Einen vergünstigten Strompreis für energieintensive Unternehmen hatte bereits der frühere Wirtschaftsminister Robert Habeck (Grüne) im Mai 2023 vorgeschlagen. Seine Nachfolgerin Katherina Reiche (CDU) verhandelt nun mit der EU-Kommission in Brüssel die letzten Details des Industriestrompreises. Habeck wollte 6 Cent je Kilowattstunde für 80 Prozent des Stromverbrauchs bis 2030, der aktuelle Plan sieht 5 Cent für 50 Prozent des Verbrauchs für drei Jahre vor. Was ebenfalls kommt, ist ein Bundeszuschuss zu den Netzentgelten in Höhe von 6,5 Milliarden Euro im Jahr 2026. Einen solchen hatte auch Habeck schon geplant. Dieser musste den Zuschuss nach dem Urteil des Bundesverfassungsgerichts zur Schuldenbremse im November 2023 mangels Geld jedoch wieder streichen. Bei der Stromsteuer bleibt es vorerst bei dem, was schon die Ampelkoalition zur Entlastung der Wirtschaft beschlossen hatte: Unternehmen aus dem produzierenden Gewerbe müssen nur 0,05 Cent je Kilowattstunde zahlen, alle anderen weiter 2,05 Cent. Die im Koalitionsvertrag angekündigte Senkung für alle verschoben Union und SPD im Sommer.

Gaskraftwerke

Ein Déjà-vu gibt es auch in der Energiepolitik. Reiche verhandelt mit der EU-Kommission nicht nur über den Industriestrompreis, sondern auch über die Förderung neuer Gaskraftwerke. Begonnen hatte diese Verhandlungen schon ihr Vorgänger. Hintergrund ist, dass Deutschland sogenannte „steuerbare Kapazitäten“ braucht, wenn es an Strom aus Erneuerbaren fehlt. Batteriespeicher allein können den Bedarf nicht decken. Die Lücke sollen Gaskraftwerke füllen. Habeck wollte ursprünglich fast 24 Gigawatt Kapazität ausschreiben, reduzierte seine Pläne später auf 12,5 Gigawatt. Über eine ähnliche Größenordnung verhandelt Reiche mit Brüssel. Die im Koalitionsvertrag angekündigten „bis zu 20 Gigawatt“ haben sich als nicht durchsetzbar erwiesen. Die Ampelkoalition wollte allerdings strengere Vorgaben machen, wie schnell die Gaskraftwerke mit Wasserstoff laufen sollen.
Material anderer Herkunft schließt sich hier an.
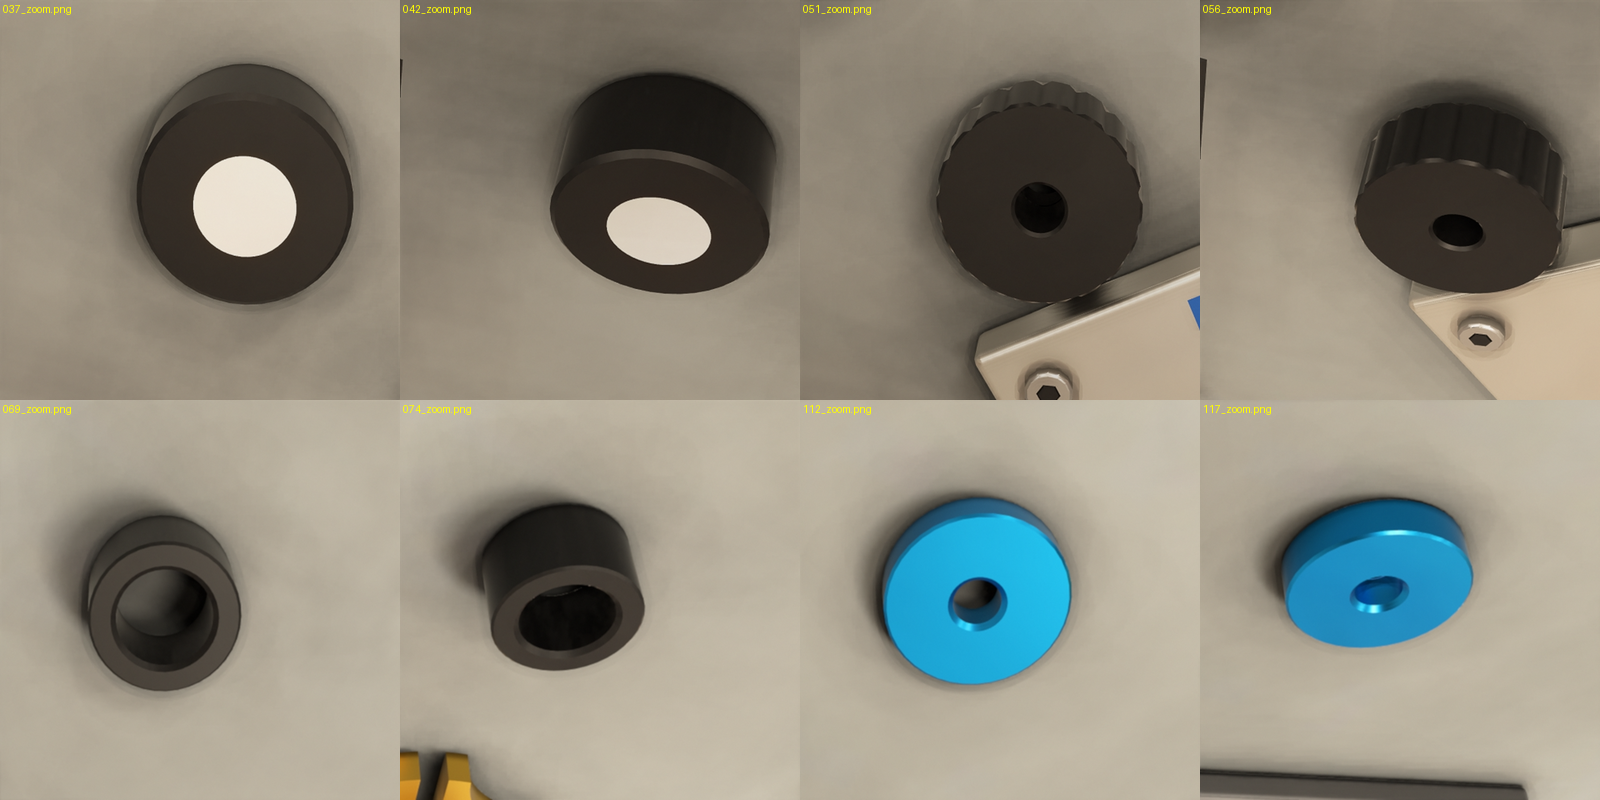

Kaufprämien für Elektroautos

Groß war der Aufschrei im Land, als Habeck im Dezember 2023 mit Verweis auf die Haushaltsnöte nach dem Verfassungsgerichtsurteil abrupt die Kaufprämien für Elektroautos strich. Rund zehn Milliarden Euro waren seit der Einführung des sogenannten Umweltbonus im Jahr 2016 in diese Subvention geflossen. Habeck bereute seine Entscheidung später öffentlich. Bislang fahren erst knapp zwei Millionen rein elektrisch betriebene Autos auf Deutschlands Straßen – bei einem Fahrzeugbestand von mehr als 49 Millionen. Nun knüpft die schwarz-rote Koalition an die Politik früherer Regierungen an. Nach dem Beschluss des Koalitionsausschusses soll es im neuen Jahr 3000 Euro Zuschuss für den Kauf eines Elektroautos oder Plug-in-Hybrids geben. Haushalte mit Kindern bekommen bis zu 1000 Euro zusätzlich. Neu ist eine Einkommensgrenze: Nur Haushalte mit weniger als 80.000 Euro zu versteuerndem Einkommen im Jahr sollen die Kaufprämie bekommen.

Deutschlandfonds

Kurz vor der Weihnachtspause stellten Wirtschaftsministerin Katherina Reiche und Finanzminister Lars Klingbeil (SPD) den neuen Deutschlandfonds vor – der de facto eher ein Deutschland-Baukasten ist. Mit Garantien, Krediten und direkten Beteiligungen will der Bund Mittelständler beim Investieren unterstützen, junge Unternehmen beim Wachsen und Energieversorger beim Ausbau von Strom- und Wärmenetzen. 30 Milliarden Euro soll die staatliche Förderbank KfW dafür bereitstellen. Neu ist die Idee für einen Deutschlandfonds indes nicht. Im Oktober 2024 schlug Habeck bereits einen Fonds mit diesem Namen vor, wenn auch mit anderer Stoßrichtung: Sein Deutschlandfonds sollte Schulden aufnehmen, um unter anderem die Infrastruktur zu modernisieren. Die schwarz-rote Koalition tat dann genau das mit dem 500 Milliarden Euro schweren Sondervermögen, das sich ebenfalls aus Schulden speist. Auch Habecks Vorschlag, Unternehmen eine Investitionsprämie von zehn Prozent zu gewähren, ist in abgewandelter Form durch die verbesserten Abschreibungsmöglichkeiten gekommen.

Heizungsgesetz

Wohl kein anderes Thema steht so sehr für die Abkehr von der Ampelpolitik wie der Umgang mit der Habeck’schen Reform des Gebäudeenergiegesetzes. „Abschaffen“ werde man diese, so hat es die Union in den Koalitionsvertrag verhandelt. Sie stört vor allem der Paragraph 71. Darin steht, dass nach dem Abschluss der kommunalen Wärmeplanung – in Großstädten bis Mitte 2026, in kleineren Städten bis Mitte 2028 – nur noch Heizungen eingebaut werden dürfen, die mindestens zu 65 Prozent mit erneuerbaren Energien laufen. Der Paragraph regelt auch genau, unter welchen Bedingungen Holzpellet- oder Gas-Wärmepumpen-Hybridheizungen noch erlaubt sind. Für die Union steht fest, dass die 65-Prozent-Vorgabe fallen soll, die SPD stellt sich mit Verweis auf die Klimaziele gegen eine derartige Lockerung. Bis Ende Januar sollen die Eckpunkte stehen. Gut möglich, dass auch hier am Ende mehr grüne Politik bleibt, als die Union im Wahlkampf den Eindruck erweckte.